Поодаль стоит одинокая готическая башня, и ее квадратные серые камни очень эффектно вырисовываются на окружающем фоне. Эта башня, теперь совершенно разрушенная, была когда-то благородной современницей Вильгельма Завоевателя[9].

У самого основания третьего холма на берегу Десизы расположилась под огромной липой общественная прачечная. Это заведение, которое герцогиня твердо надеется когда-нибудь выселить оттуда, оборудовано двумя огромными дубовыми стволами, выдолбленными внутри, и несколькими плоскими камнями, поставленными на ребро.

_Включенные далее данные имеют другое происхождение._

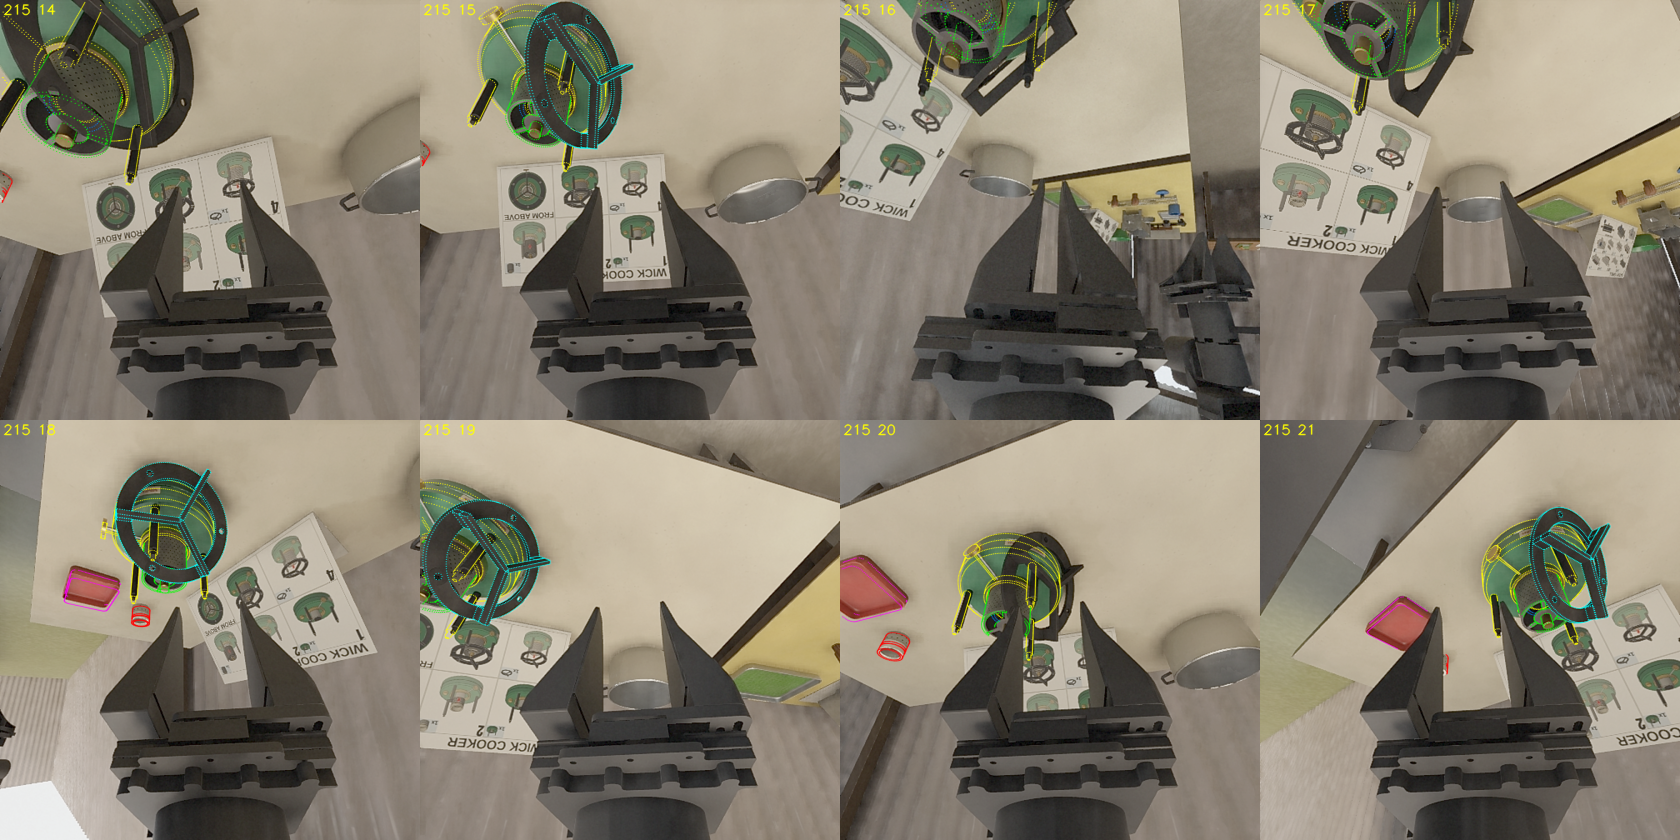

В последний день сентября десятка три женщин стирали белье в этом водоеме. Многие из них, зажиточные крестьянки богатой Нормандии, сами не работали и пришли сюда якобы для того, чтобы присмотреть за своими служанками, на самом же деле, чтобы принять участие в общем разговоре, весьма в этот день оживленном. Некоторые из прачек были высокими, статными женщинами и фигурой напоминали Диану из Тюильри, а лица их, отличавшиеся правильностью овала, могли бы сойти за довольно красивые, если бы не были обезображены отвратительными чепцами из бумажной материи, кисточки которых из-за согнутого положения стиральщиц свешивались им очень низко на лоб.

вернуться

9

Вильгельм Завоеватель — герцог Нормандии. В 1066 году он высадился с войсками в Британии и положил начало завоеванию острова битвой при Гастингсе, в которой он разбил войско англосаксов.